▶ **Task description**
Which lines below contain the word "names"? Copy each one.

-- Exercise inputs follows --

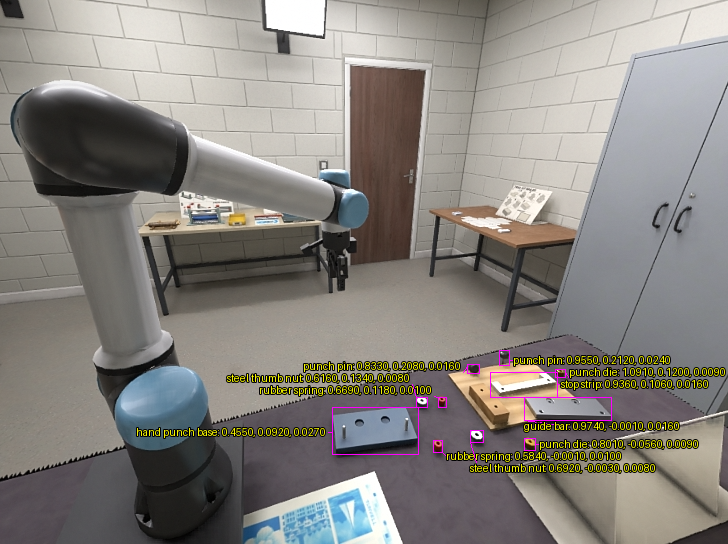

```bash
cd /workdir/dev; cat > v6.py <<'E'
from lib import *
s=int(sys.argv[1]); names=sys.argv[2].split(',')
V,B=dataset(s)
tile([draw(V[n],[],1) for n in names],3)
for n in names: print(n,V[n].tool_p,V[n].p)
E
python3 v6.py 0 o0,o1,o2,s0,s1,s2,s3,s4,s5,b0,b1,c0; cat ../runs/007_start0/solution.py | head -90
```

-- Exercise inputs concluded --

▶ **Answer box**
s=int(sys.argv[1]); names=sys.argv[2].split(',')
tile([draw(V[n],[],1) for n in names],3)
for n in names: print(n,V[n].tool_p,V[n].p)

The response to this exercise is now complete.